Las manos crispadas de Galan descendieron con un segundo de retraso. Las cuentas saltaron, rodaron y salieron despedidas por el aire. Respirando entrecortadamente, el alto elfo tuerto se encontró con las manos cerradas alrededor de la garganta de su amigo, en tanto que éste lo contemplaba con expresión de reproche.

—Te muestras excesivamente vehemente estos días, Gal —comentó Athtar en tono herido—. Un sencillo «he descubierto que te aprecio muchísimo» habría sido suficiente.

Gal dejó caer las manos. ¿De qué serviría? Las cuentas se habían desperdigado, ahora, excepto las pocas que...

Se escuchó un crujido bajo la bota derecha de Athtar.

... seguían sobre la capa, bajo sus pies. Galan suspiró, aspiró con fuerza, y volvió a suspirar. Cuando habló de nuevo, su voz sonó fatigada.

—Has venido aquí a contarme que nuestro nuevo Ungido, mil años después de que nos hayan matado por nuestras deudas y olvidado dónde se encuentran nuestras tumbas, será un humano... ¿no es así? ¿Y se supone que eso debería afectarme mucho?
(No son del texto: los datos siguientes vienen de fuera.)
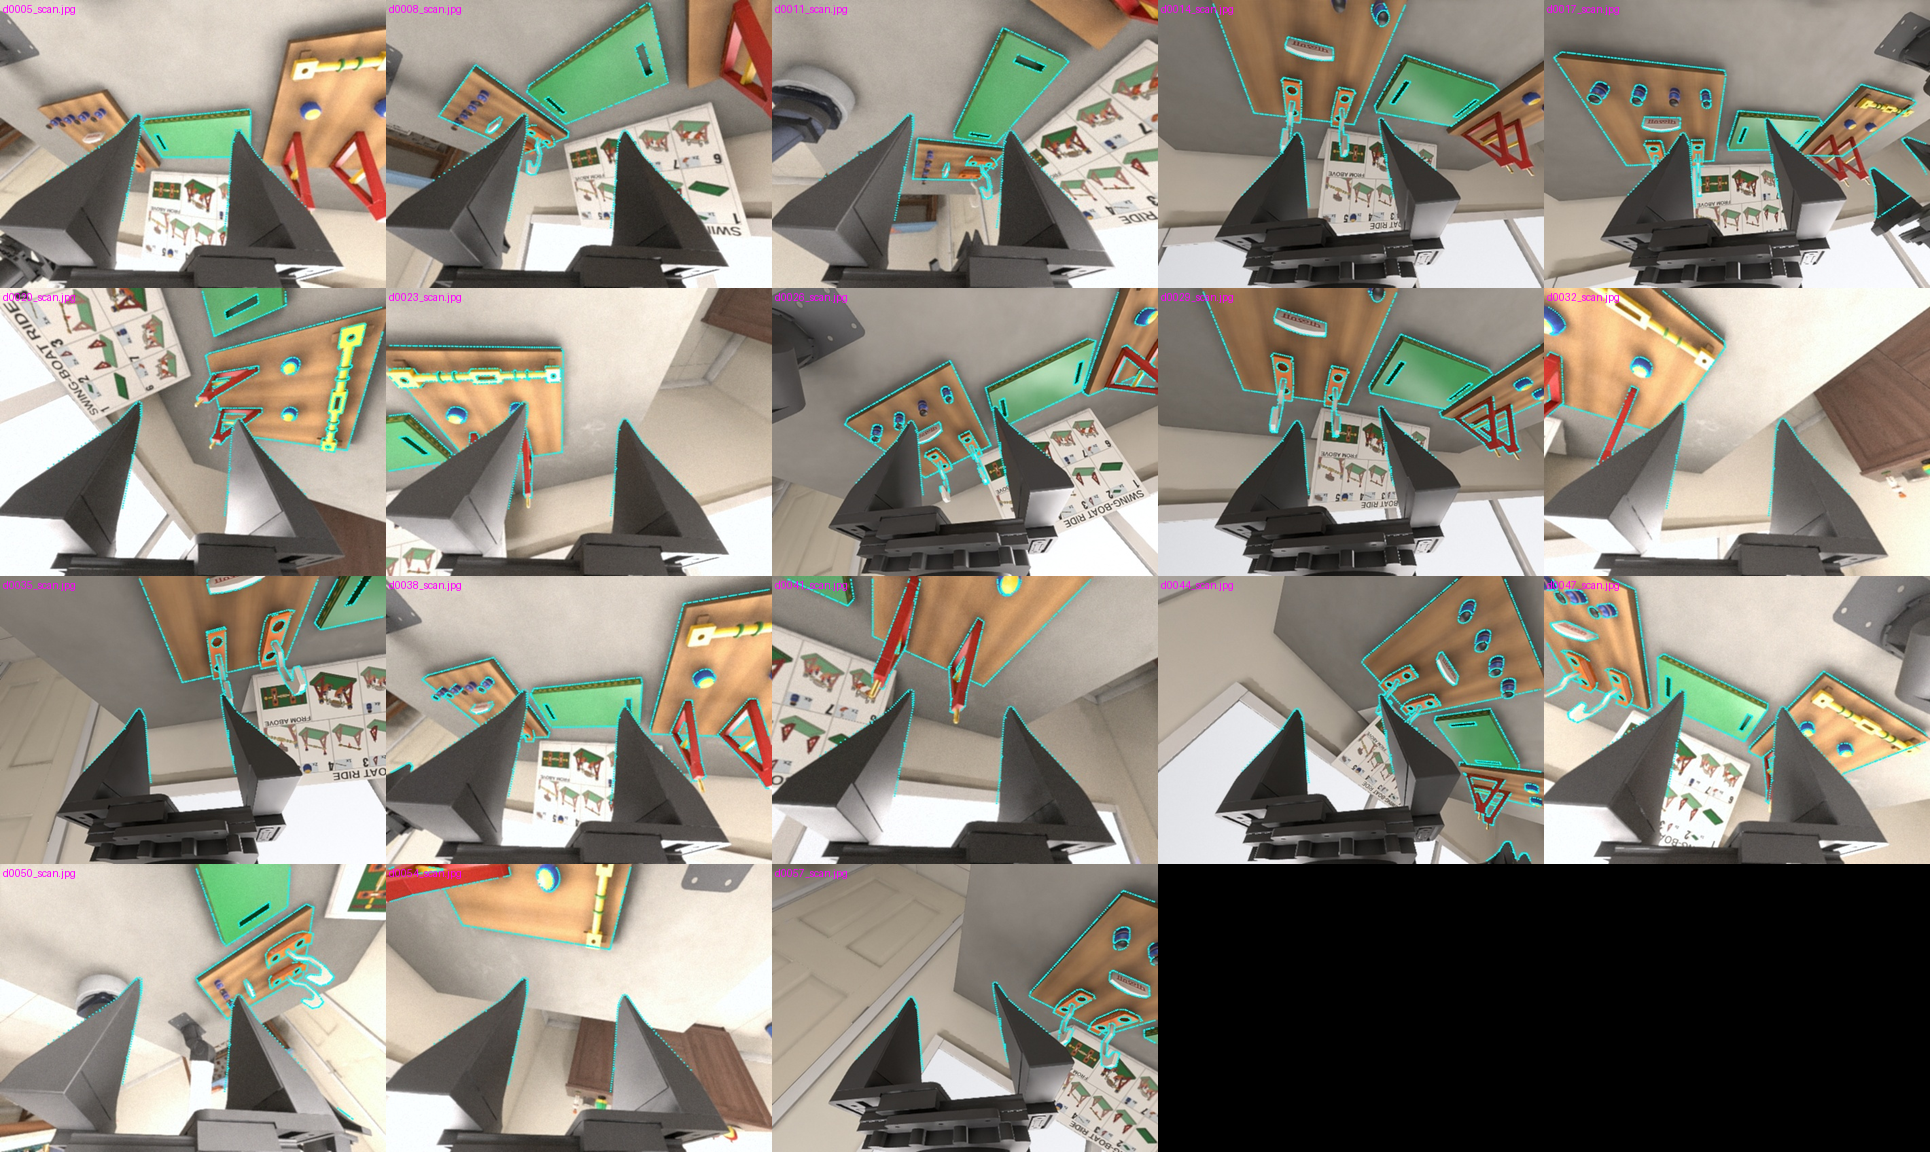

—¡No, bobo! ¡Ellos jamás permitirán que un humano sea el Ungido! El reino se hará pedazos primero —exclamó Athtar, zarandeándolo por un hombro—. ¡Y, con las leyes suprimidas y todas las Casas en dificultades, las clases bajas como tú y yo tendremos nuestra oportunidad por fin! —Blandió al aire su espada, jubiloso, y volvió a reír.

—Nunca se llegará a ese extremo —contestó Galan agriamente—. Nunca sucede. Hay demasiados magos acechando por ahí para controlar las mentes y amenazar a los poderosos para que obedezcan lo que sea que no puedan obligarlos a apoyar. Oh, desde luego que se producirá todo un alboroto. Pero ¿se hará pedazos el reino? ¿Por un humano? ¡Ja! —Se dio la vuelta para saltar del tocón, intentando liberarse de la mano de Athtar.

—Aun así —lo apremió éste, sin soltarlo, bajando la voz para subrayar su agitación—. ¡Aun así! Este humano sabe magia, dicen, y los de la corte van locos con historias de cómo conmocionará las cosas. Le suceda lo que le suceda al final... y le sucederá, no temas: los jóvenes espadachines se ocuparán de ello... ésta es la mejor oportunidad que tendremos de romper el control que la vieja guardia mantiene sobre lo que se hace y no se hace en Cormanthor ¡Ajustar viejas cuentas con los Starym y los Echorn, si es que no caemos bajo la avalancha de las otras Casas intentando hacer lo mismo! ¿A quién le debes más dinero? ¿Quién te lo está poniendo más difícil? ¿A quiénes podemos hundir en el barro del bosque, que es adonde pertenecen, para siempre?

Mientras el elfo vestido de cuero se quedaba sin aliento y su última pregunta resonaba en los árboles que los rodeaban, Galan contempló a su amigo con auténtico entusiasmo por vez primera.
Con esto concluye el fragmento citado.